Randolph looked at him, and Laura expected him to shrug. He looked remarkably like Patrick for a moment. Then he smiled. “I cry you mercy,” he said, and bit into his bread.
“I have been thinking,” he added, with his mouth full, a thing for which he had chided Laura at dinner the night before, “that we require a new riddle for the ceremony for the hunt, if that which we commonly ask the unicorns hath been answered by another. Am I not right, lady,” he said to Ruth, “to say that you have solved the riddle of Shan’s Ring?”
Ruth choked on her oatmeal and turned red, whether from the choking or from embarrassment Laura did not know. The rest of them sat very still; Laura looked at Ted and saw that he was afraid.
“What?” said Fence, dropping his knife.
“Well,” said Ruth, and cleared her throat.
“Oh, well done!” said Fence, beaming at her. Ruth was too nonplussed to say anything.

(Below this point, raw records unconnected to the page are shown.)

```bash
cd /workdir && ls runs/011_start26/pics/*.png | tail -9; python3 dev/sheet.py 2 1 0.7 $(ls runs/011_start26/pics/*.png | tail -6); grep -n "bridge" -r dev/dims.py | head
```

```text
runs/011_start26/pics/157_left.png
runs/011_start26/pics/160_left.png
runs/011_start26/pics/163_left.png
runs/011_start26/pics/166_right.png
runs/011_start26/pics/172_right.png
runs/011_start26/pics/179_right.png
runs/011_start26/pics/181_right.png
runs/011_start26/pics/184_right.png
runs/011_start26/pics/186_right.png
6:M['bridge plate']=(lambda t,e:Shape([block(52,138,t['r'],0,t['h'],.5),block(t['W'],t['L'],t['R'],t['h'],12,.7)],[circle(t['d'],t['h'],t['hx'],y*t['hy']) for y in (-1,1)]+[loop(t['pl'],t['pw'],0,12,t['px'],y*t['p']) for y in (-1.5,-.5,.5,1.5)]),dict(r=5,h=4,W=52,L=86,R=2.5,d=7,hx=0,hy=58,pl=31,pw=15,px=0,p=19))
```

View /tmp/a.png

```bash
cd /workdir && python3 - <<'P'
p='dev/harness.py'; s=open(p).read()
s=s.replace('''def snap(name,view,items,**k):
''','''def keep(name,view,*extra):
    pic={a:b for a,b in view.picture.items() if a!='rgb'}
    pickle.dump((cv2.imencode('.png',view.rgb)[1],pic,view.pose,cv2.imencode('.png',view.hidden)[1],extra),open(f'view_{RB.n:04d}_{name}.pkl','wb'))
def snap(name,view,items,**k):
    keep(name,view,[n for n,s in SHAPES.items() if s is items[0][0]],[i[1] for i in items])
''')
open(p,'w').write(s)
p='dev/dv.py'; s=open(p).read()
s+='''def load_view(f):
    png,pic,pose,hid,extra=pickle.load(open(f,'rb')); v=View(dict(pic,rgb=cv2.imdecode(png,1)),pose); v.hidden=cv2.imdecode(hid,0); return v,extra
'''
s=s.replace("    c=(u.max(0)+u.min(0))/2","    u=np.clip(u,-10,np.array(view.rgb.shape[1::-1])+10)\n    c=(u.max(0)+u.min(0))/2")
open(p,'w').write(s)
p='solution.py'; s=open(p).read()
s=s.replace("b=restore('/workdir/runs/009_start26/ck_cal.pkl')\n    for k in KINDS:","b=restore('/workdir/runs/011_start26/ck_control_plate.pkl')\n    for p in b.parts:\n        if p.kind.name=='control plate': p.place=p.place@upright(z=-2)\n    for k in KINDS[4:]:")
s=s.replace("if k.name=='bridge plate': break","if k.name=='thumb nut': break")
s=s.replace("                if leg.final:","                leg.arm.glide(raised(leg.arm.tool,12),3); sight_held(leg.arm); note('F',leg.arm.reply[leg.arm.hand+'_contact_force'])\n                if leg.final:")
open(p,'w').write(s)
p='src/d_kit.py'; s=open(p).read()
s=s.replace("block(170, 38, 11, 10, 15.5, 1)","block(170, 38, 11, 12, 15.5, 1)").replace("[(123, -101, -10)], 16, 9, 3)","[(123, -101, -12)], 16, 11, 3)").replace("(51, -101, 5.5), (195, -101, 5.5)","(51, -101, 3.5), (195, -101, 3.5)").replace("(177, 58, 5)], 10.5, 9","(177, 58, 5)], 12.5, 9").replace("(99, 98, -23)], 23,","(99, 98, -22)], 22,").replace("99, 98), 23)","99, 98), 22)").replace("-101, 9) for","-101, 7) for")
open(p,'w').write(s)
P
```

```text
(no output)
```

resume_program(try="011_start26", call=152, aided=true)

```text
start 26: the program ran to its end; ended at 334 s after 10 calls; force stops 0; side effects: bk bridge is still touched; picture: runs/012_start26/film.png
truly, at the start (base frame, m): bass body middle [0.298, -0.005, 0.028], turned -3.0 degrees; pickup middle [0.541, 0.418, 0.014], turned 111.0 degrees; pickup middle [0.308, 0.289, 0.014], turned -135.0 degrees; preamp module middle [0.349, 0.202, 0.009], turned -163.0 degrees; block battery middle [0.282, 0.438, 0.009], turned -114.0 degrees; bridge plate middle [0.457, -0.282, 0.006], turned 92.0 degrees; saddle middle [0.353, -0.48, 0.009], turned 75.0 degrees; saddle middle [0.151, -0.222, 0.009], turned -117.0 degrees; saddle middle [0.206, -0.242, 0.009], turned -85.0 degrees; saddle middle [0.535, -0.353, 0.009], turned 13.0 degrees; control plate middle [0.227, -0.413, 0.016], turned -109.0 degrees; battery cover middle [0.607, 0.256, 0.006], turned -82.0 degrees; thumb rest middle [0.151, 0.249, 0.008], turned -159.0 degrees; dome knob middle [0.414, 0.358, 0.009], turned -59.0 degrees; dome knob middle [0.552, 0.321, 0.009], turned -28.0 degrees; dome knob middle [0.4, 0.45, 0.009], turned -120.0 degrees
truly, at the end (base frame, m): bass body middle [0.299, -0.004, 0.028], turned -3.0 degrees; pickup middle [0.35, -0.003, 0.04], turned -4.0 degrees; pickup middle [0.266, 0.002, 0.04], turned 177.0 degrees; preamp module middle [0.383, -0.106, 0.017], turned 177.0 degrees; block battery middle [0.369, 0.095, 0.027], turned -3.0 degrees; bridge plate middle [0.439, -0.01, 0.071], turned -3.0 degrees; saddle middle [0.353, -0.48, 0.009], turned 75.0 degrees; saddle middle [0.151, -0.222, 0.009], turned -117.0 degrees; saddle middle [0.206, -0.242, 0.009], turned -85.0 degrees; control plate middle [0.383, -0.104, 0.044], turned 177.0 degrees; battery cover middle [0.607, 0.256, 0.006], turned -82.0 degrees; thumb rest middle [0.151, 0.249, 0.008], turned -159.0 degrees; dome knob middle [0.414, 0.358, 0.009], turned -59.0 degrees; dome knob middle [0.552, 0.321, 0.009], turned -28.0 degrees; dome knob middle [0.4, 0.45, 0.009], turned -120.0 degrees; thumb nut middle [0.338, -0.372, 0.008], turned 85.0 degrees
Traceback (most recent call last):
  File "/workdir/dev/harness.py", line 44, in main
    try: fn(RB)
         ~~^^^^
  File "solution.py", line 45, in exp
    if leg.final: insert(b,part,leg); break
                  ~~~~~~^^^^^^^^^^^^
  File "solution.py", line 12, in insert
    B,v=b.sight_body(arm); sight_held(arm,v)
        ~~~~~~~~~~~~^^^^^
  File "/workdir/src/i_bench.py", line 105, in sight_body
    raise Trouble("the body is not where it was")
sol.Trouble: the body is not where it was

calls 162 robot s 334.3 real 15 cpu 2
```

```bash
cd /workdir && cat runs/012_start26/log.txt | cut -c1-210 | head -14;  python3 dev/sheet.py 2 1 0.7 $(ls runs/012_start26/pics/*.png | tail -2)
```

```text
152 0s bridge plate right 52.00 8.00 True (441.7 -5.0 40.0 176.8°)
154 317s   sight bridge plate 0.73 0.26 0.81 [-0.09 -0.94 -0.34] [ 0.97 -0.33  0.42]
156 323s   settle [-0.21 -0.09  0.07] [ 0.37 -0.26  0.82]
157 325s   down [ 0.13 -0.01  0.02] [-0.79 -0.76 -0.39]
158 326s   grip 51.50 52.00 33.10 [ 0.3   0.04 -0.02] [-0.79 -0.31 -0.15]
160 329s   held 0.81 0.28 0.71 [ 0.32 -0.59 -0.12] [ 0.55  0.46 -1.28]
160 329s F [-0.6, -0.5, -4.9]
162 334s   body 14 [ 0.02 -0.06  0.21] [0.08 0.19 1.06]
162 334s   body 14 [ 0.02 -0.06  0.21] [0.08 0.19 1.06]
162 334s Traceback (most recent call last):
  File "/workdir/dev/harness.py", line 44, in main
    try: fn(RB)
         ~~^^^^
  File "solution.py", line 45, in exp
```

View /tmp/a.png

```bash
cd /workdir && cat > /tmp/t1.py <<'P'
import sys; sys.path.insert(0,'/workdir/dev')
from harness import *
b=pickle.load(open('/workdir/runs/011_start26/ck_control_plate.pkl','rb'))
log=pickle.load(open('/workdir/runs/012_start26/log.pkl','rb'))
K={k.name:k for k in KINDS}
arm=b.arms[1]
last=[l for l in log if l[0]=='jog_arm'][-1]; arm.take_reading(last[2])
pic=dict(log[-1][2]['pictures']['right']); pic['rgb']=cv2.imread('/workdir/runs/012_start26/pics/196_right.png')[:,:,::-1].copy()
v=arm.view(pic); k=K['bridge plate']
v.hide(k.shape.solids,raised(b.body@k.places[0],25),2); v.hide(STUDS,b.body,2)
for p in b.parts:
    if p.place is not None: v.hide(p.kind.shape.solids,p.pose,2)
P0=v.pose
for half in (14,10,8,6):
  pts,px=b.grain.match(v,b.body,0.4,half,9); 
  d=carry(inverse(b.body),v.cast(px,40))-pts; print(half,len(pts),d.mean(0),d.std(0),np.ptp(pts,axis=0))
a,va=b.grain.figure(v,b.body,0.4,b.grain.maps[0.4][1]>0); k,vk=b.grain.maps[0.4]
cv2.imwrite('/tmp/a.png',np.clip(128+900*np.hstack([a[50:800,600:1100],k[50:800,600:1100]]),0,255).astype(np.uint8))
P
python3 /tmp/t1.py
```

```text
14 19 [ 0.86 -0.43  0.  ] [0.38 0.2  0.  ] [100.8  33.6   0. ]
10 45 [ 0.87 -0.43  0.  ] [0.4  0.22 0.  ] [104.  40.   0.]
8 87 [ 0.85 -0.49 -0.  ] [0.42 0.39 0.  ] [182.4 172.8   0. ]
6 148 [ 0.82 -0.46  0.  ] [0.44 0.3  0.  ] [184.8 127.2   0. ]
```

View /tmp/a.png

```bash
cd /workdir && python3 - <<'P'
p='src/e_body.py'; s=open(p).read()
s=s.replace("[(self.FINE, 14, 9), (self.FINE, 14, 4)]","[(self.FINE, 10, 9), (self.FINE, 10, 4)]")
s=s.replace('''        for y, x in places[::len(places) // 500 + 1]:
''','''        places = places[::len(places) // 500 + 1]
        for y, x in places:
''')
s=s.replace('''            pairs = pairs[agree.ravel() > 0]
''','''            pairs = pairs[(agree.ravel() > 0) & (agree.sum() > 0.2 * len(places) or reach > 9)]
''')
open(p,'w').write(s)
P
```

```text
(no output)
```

“It’s what I used on Claudia,” she told him, cautiously.
Fence nodded. “I had wondered,” he said, “but—ah, well, ’tis not for me to pry into your secrets. So Shan’s Ring goes now to be an heirloom of the Green Caves.”
Ruth shrugged; Laura suspected her of being confused.
“I would we had known this sooner,” said Fence, looking reproachfully from Ruth to Randolph.
“Well,” said Ruth, “I thought we’d ask the riddle again and check the unicorn’s answer this year, just to be sure. I mean, the Ring could do what it’s done so far because of a lot more theories than mine.”
Laura felt Patrick, who had sat down on her other side, move jerkily. She glanced at him. He looked outraged. She supposed that he disliked Ruth’s taking credit for his ideas.
“Cautious, prudent, sober,” said Fence. “Not according to the Unicorn Hunt, methinks.”
“What instead, then?” said Randolph.
“There is our present distress,” ventured Matthew, but both Fence and Randolph shook their heads at him.